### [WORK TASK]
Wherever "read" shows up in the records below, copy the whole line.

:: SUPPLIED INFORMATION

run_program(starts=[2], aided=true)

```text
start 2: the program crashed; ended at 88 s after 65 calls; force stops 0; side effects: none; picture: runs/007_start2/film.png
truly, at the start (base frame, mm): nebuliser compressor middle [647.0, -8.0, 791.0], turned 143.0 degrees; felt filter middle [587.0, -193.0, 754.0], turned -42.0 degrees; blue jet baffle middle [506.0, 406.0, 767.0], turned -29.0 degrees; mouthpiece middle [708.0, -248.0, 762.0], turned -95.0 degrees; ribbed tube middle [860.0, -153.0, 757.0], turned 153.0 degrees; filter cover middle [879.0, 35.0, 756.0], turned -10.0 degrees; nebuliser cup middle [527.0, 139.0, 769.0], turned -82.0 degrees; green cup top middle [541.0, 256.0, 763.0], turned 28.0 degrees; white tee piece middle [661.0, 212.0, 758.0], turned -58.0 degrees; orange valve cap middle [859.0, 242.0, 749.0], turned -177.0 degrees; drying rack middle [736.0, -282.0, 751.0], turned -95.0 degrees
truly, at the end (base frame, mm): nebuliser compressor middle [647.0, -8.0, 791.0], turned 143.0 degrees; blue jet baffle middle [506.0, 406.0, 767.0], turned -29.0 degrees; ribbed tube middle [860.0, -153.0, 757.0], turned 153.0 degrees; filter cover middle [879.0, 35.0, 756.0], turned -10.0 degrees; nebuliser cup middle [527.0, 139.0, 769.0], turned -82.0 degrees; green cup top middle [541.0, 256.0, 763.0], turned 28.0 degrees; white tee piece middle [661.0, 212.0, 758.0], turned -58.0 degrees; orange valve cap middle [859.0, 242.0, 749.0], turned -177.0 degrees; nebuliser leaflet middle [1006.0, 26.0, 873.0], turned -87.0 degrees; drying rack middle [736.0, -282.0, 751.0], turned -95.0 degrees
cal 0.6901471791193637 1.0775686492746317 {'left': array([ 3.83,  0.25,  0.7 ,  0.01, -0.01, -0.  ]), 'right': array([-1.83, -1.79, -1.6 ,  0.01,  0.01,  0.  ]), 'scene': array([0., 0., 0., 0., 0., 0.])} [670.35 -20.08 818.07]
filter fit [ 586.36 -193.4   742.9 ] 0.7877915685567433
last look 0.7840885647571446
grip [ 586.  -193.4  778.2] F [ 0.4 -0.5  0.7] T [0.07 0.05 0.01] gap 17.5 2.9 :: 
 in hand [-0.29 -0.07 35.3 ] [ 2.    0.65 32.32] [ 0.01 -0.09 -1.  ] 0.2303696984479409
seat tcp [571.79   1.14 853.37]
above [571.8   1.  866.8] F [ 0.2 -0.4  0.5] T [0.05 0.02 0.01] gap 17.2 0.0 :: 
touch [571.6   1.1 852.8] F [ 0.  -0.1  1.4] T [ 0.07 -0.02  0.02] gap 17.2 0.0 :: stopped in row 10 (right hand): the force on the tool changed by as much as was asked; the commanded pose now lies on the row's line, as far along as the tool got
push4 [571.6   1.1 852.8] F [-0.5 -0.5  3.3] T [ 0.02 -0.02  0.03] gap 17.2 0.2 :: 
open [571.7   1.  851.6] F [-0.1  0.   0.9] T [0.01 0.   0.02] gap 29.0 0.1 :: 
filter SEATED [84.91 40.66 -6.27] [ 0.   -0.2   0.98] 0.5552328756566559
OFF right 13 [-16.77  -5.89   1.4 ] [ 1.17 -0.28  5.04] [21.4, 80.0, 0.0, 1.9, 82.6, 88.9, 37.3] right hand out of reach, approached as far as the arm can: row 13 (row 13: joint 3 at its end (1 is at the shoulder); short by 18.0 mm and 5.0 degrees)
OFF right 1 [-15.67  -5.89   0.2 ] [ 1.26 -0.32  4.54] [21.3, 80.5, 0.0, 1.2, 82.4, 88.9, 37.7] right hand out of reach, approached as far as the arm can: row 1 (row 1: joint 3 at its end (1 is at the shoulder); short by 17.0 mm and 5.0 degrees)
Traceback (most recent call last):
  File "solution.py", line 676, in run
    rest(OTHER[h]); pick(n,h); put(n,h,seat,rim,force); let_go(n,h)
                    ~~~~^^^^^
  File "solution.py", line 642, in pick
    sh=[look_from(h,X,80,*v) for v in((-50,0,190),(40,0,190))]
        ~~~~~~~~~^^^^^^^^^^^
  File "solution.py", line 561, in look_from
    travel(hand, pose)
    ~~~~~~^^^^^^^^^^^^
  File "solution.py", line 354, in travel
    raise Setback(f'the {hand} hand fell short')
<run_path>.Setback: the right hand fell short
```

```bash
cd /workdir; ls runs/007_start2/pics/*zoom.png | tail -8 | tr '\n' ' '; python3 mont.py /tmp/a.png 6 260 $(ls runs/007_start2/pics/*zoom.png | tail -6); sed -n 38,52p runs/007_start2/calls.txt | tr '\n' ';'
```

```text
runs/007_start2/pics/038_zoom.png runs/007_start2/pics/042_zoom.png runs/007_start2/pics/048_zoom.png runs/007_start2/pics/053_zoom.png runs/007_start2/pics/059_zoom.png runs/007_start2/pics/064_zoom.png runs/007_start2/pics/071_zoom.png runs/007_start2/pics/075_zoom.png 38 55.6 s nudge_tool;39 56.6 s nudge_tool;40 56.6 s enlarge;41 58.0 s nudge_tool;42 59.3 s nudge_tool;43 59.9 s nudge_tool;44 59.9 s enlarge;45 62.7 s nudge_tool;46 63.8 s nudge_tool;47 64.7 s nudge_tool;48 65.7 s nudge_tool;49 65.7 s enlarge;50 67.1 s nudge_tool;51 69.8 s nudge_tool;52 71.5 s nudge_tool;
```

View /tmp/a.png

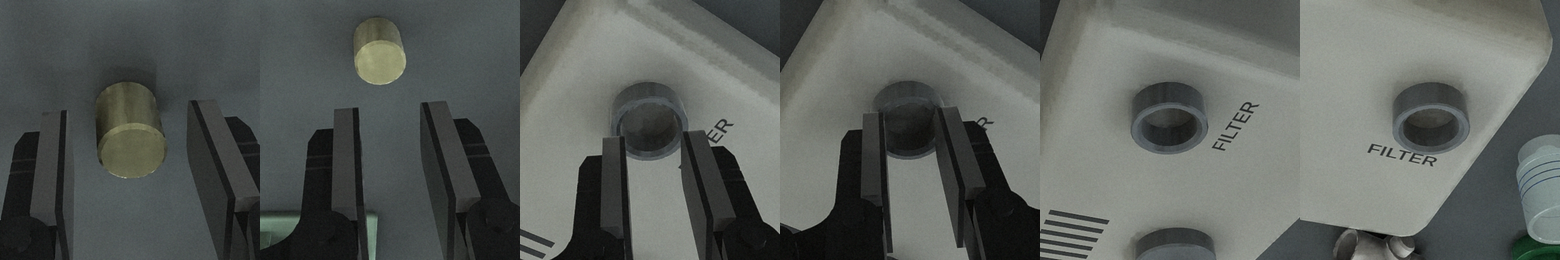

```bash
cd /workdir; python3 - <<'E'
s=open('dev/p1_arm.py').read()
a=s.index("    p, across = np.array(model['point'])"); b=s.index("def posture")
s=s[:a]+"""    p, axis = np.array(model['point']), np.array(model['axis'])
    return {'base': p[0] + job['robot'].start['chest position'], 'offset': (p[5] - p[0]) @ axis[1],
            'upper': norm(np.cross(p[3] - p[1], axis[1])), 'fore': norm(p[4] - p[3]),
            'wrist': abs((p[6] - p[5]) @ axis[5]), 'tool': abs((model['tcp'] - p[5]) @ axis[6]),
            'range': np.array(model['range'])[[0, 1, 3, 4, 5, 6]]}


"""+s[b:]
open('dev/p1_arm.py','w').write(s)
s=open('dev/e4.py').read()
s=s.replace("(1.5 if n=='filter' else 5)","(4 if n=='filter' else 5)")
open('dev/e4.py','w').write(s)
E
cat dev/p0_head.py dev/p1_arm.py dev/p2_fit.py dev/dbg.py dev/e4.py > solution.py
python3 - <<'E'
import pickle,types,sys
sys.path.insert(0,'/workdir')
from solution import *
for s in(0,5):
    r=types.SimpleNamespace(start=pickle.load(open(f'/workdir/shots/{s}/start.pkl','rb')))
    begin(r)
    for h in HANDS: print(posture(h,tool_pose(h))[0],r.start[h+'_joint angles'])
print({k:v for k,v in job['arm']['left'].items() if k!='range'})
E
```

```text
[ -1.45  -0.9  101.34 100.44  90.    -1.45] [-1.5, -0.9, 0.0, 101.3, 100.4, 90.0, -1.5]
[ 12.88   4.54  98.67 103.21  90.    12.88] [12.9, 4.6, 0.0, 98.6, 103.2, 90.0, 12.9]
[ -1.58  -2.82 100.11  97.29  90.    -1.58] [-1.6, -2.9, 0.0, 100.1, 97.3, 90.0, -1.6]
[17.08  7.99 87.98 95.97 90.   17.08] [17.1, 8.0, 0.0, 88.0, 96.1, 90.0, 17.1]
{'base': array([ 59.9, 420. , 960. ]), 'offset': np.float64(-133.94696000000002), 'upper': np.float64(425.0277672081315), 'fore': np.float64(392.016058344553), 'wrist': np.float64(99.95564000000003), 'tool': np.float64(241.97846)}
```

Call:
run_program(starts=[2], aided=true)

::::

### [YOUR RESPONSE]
s=open('dev/p1_arm.py').read()
s=open('dev/e4.py').read()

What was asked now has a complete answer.